ApricotVert · 19/11/2020 17:25

My husband's daughter lives with her Mum. Despite the fact that children can move between houses, he chose not to take the risk and she stayed with her Mum throughout lockdown. He is in a high risk job and sure enough we both got Covid, and were floored by it for weeks, so his decision was justified. He's made the same decision during this lockdown but now not even his phonecalls to his daughter, she's 10 so via her Mum, get answered as her Mum disagrees with his decision (usually she will do anything to stop him seeing his daughter) She bubbled with her Mum for childcare and they are going round multiple people's houses during lockdown. We do not mix with anyone and have no desire to make a chain of however many houses mixing. Has anyone got any advice of what he can do to keep a relationship with his daughter?

OP posts:
TwylaSands · 19/11/2020 23:00

@MeadowHay

This thread is hilarious and awful in equal measure. OP: My DH is refusing to see his child. What can he do to maintain a relationship with her? Everyone: He should see his child. OP: Not an option as DH is so 'moral' and amazing he can't possibly actually see his own child, you're all bitter and jealous of my amazing DH.

Hmm

Great summary.

Really weird reasoning from op. Make me wonder how much op is being gaslighted in her daily life that this seems reasonable.

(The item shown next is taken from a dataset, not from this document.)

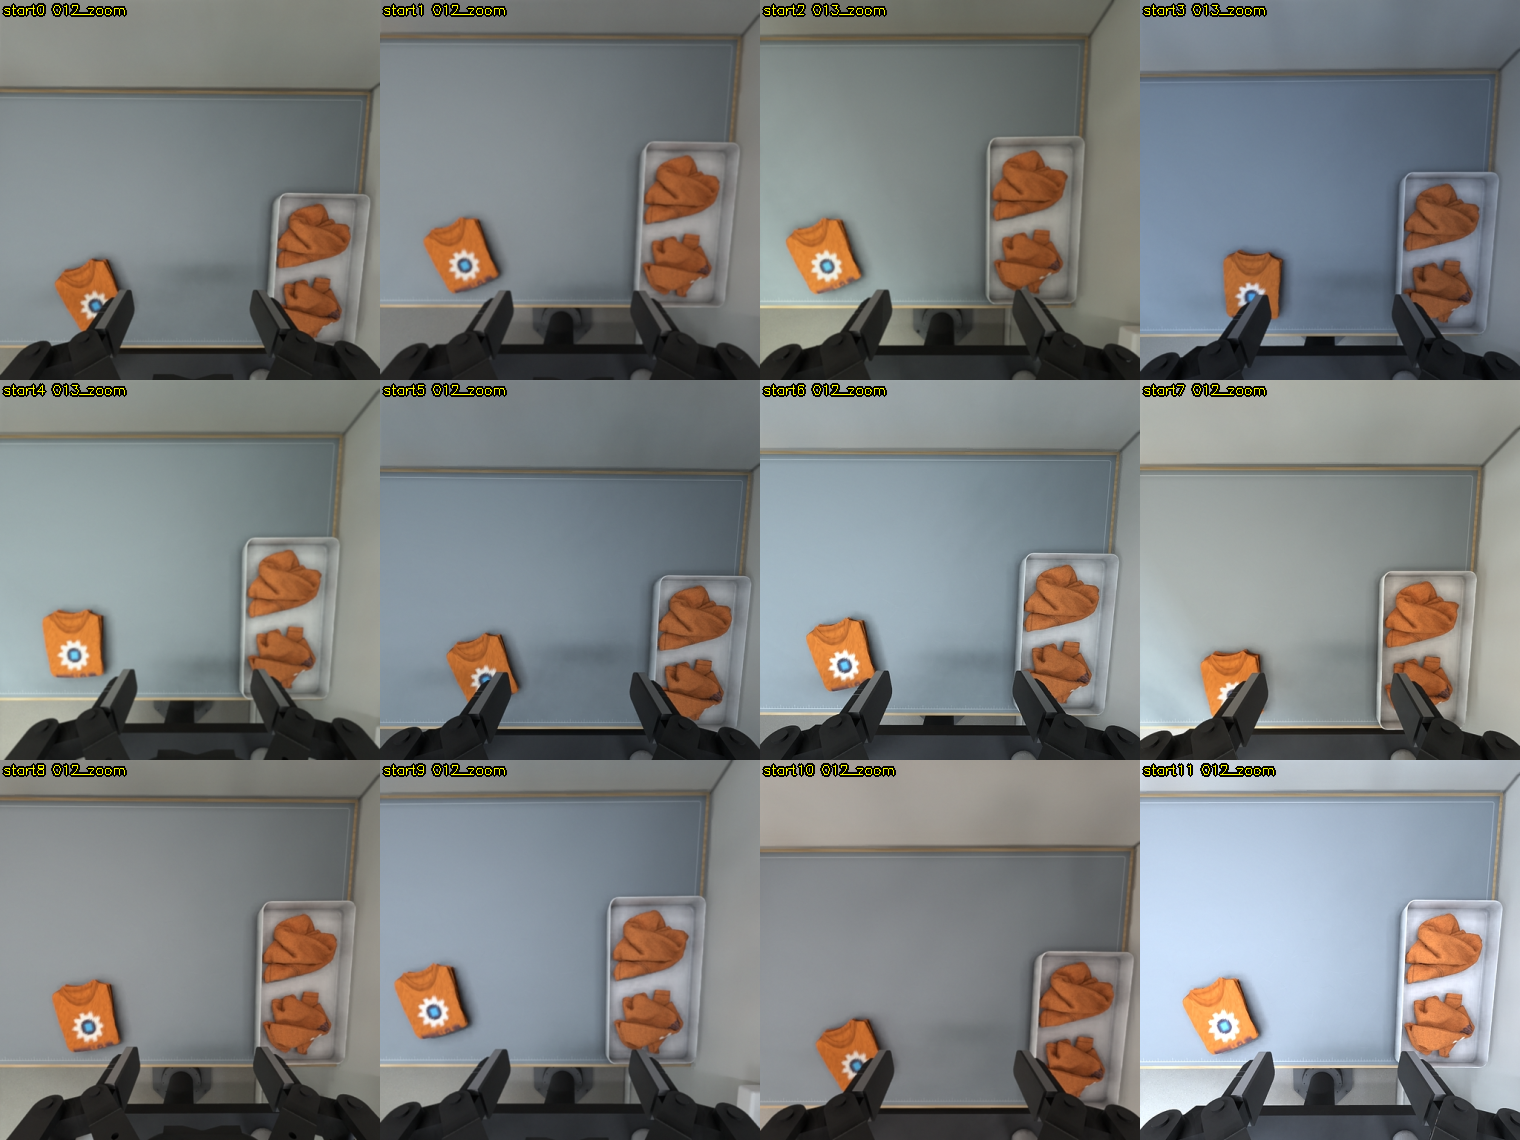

yikesanotherbooboo · 19/11/2020 23:05

In the first lockdown DH and I both stayed well away from ancient DM and sent ecv teenaged DS to live with DD as we felt very anxious and responsible for potentially passing on the virus. I understand how your DH feels. I do , however, think that his main responsibility is to his DD. He should up his game with all the contact that he can reasonably manage so that she is reassured; multiple texts and little funny videos, a regular FaceTime meeting , consider zoom activities or some sort of joint on line activity eg both take up painting , guitar ,knitting or sourdough baking, and regular meetings at weekends if overnights aren't safe eg cycle rides , walks, take away coffees, picnic etc

catonmylapcantmove · 19/11/2020 23:06

Did he up his maintenance to the full amount? With extra given the real costs of caring for a child?

Hes effectively left her mother to do all the parenting. Through a pandemic. And all the added intensity and effort that brings whilst being free to do his job.

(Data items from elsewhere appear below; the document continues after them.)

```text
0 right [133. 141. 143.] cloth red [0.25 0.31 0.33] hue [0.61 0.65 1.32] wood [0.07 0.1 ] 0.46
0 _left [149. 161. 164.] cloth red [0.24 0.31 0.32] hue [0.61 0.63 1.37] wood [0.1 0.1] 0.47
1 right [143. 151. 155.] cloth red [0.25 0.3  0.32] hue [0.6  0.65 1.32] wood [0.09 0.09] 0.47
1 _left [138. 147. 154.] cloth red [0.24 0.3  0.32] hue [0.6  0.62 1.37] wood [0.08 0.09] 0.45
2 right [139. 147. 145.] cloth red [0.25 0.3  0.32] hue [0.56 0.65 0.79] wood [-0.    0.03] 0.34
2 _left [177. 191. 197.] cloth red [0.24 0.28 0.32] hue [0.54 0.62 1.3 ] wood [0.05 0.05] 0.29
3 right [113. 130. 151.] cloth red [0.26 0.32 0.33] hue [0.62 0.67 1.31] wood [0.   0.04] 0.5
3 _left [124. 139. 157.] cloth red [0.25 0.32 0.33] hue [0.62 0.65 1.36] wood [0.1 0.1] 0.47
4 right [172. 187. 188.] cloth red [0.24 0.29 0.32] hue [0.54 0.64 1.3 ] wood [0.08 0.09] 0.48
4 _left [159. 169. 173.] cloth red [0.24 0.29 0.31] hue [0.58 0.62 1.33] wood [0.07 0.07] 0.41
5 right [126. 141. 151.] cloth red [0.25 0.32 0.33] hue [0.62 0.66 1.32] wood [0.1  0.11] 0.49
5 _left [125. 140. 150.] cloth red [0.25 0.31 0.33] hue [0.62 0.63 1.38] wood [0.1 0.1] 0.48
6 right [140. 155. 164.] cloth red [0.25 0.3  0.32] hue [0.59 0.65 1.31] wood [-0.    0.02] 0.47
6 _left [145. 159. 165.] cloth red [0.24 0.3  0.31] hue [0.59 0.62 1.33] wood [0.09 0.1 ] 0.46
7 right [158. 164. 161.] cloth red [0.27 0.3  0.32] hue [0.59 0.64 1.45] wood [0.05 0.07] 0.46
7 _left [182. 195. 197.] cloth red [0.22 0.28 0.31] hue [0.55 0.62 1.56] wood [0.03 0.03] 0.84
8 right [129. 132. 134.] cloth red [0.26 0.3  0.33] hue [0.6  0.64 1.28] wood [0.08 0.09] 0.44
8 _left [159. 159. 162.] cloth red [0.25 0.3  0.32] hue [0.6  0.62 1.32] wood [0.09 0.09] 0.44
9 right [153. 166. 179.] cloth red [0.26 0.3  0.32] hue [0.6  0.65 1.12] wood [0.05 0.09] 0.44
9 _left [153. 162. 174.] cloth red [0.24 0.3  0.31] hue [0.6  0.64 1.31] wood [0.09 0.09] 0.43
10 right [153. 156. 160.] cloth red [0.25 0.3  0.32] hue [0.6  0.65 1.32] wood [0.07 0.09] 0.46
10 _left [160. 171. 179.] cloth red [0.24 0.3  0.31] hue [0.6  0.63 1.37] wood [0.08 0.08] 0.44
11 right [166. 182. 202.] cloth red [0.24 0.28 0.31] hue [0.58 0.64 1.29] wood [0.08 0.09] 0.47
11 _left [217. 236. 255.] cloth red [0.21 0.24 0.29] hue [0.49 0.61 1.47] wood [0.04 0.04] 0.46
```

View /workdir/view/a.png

misskick · 19/11/2020 23:07

Well all of us in high risk jobs would like to see our children safe, but this isn't something that will last a week or two and disappear. And most of us in jobs that are high risk don't just decide to drop our children in the middle of a pandemic. Times like this children need security and love in order to feel secure when everything around then is so unsure, your partner is not giving his daughter any of that and not fulfilling his parental duties, so his ex has every right to feel let down and his daughter. You keep going on about the Nan who you are supposedly protecting but no doubt she is picking up the childcare while your partner is not, wow! I expect this thread is clearly not going as you expected and you cannot take on board any of the feed back!

PicsInRed · 19/11/2020 23:45

Oh for goodness sake, OP. You don't have a lovely caring bloke, who just loves his baby so much but can't see her 😭 you have a deadbeat with sloppy excuses which would make a misbehaving 6 year old blush.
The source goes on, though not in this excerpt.